Утром, взяв из узелка не три, а только два червонца, отец, не позавтракав, ушел. Не было его долго. Мать все выглядывала в окно, не идет ли, и почему-то часто становилась на колени перед образами. «Пресвятая богородица, пожалей нас, спаси и помилуй», — чуть внятно произносили ее сморщенные, сухие губы. Я давно заметил, что при всех превратностях судьбы мать обращалась за помощью не к богу, а к божьей матери, как вот теперь. Вероятно, в тот день пресвятая была занята какими-то другими важными делами и не вняла материным мольбам.

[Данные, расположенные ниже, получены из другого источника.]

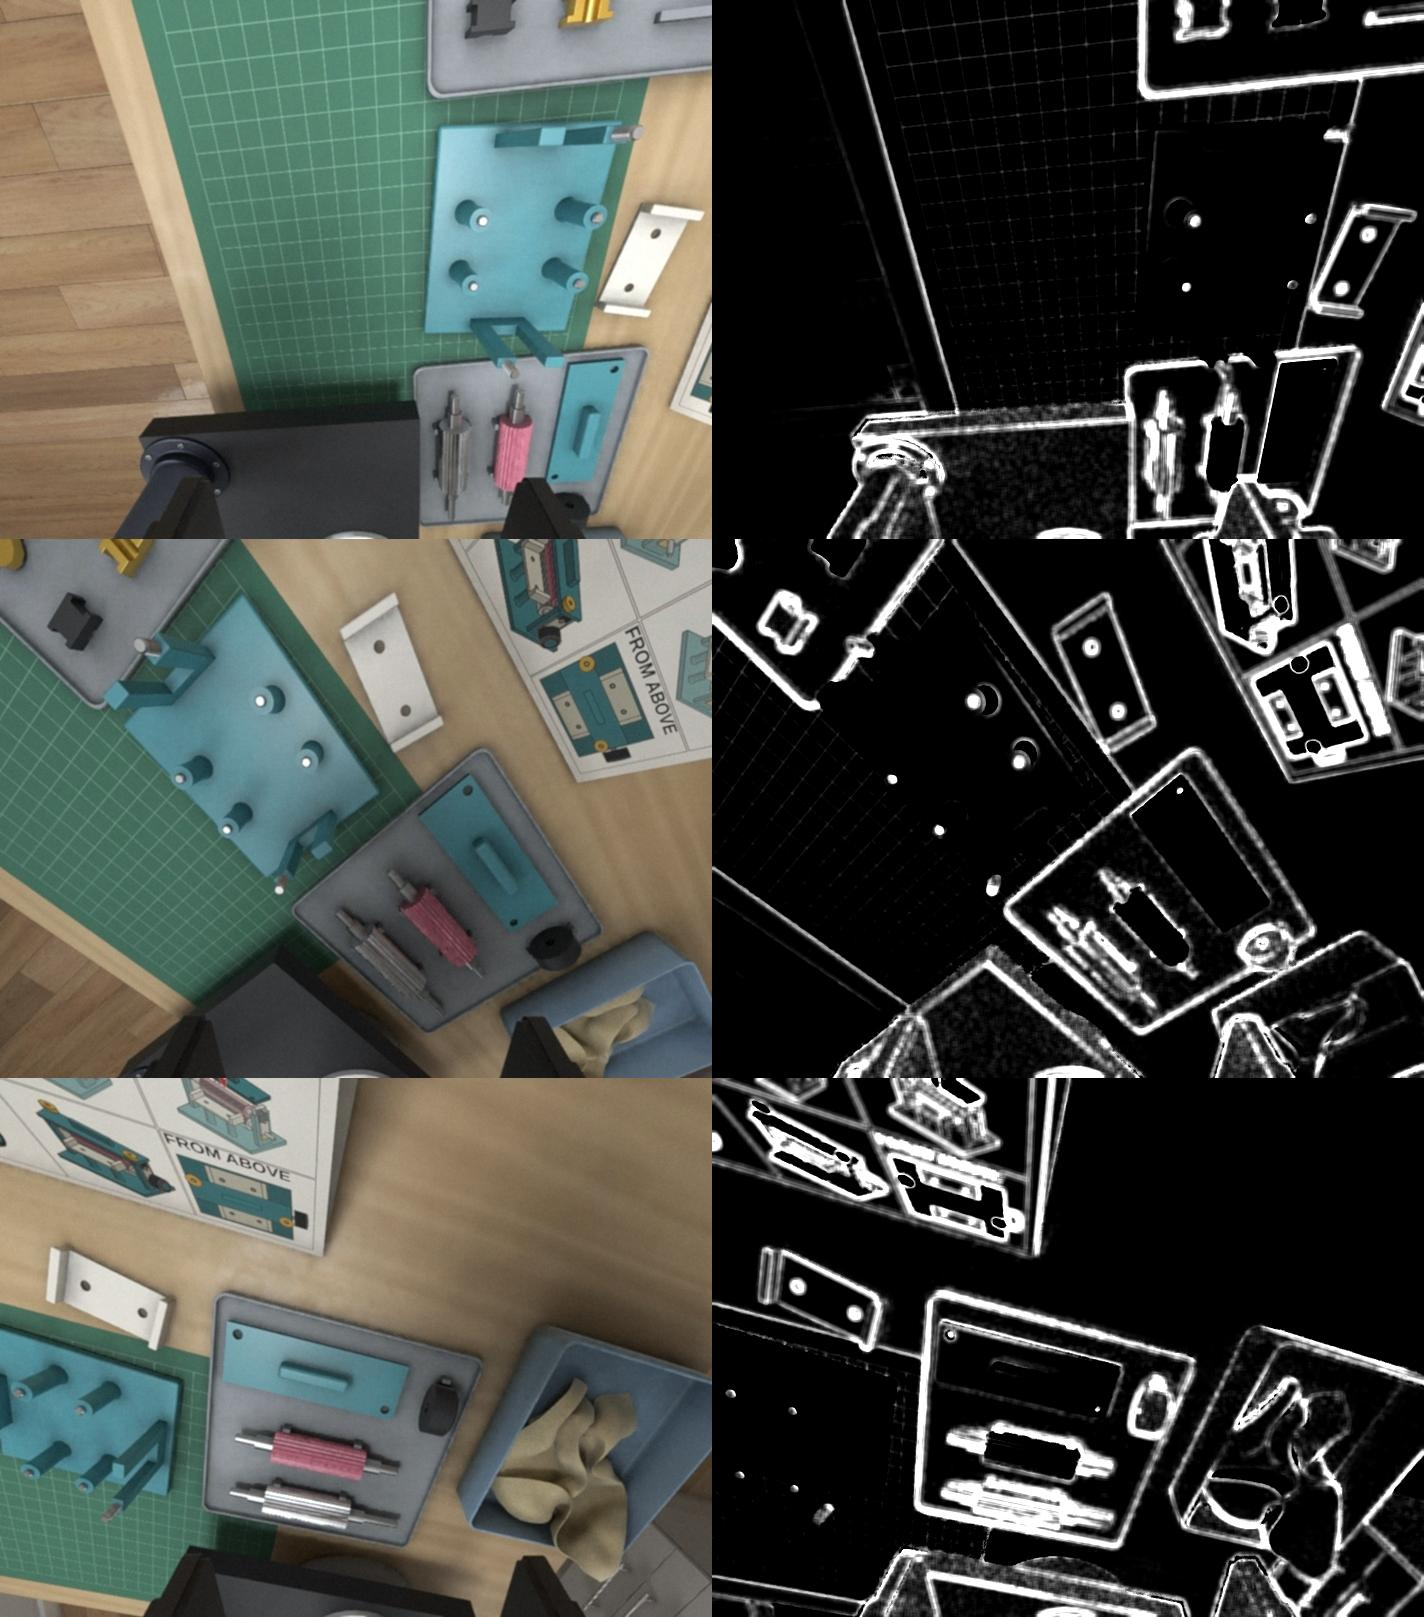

Отец вернулся мрачнее мрачного. Не сразу вошел в избу. С беспокойным оживлением осмотрел двор, похлопал по Карюхиной шее. Потом постоял среди двора в раздумье и, приняв, видать, окончательное решение, быстро направился в дом. Ни слова не говоря матери, молчаливо и тревожно стоявшей у печки, почти вбежав в горницу, раскрыл сундук и забрал последнюю десятку. Чтобы не слышать жениного протеста и не видеть ее слез, он угнул шею по-бычьи и так выскочил на улицу. На этот раз вернулся необыкновенно быстро. Снова обежал весь двор. Вывел Карюху из хлева, прогнал несколько раз по кругу, привязал покрепче за верею и долго охаживал рукою, бормоча при этом что-то очень ласковое в Карюхино ухо, которым та все время вспрядывала. Так, пожалуй, охаживают лишь девку, для которой отыскался, наконец, подходящий жених, суливший счастье не только самой невесте, но и всем ее сродственникам. И все-таки на лице отца лежала печать крайней озабоченности. Из всех вопросов, ежедневно выстраивавшихся перед ним длиннейшей очередью, был теперь один, главный и решающий: «Примет ли Карюха серого?» Деньги хозяином взяты наперед, за отцом остался лишь магарыч, который условились справить после того, как Карюха подпустит жеребца и когда можно с определенной толикой оптимизма заключить, что все кончилось хорошо.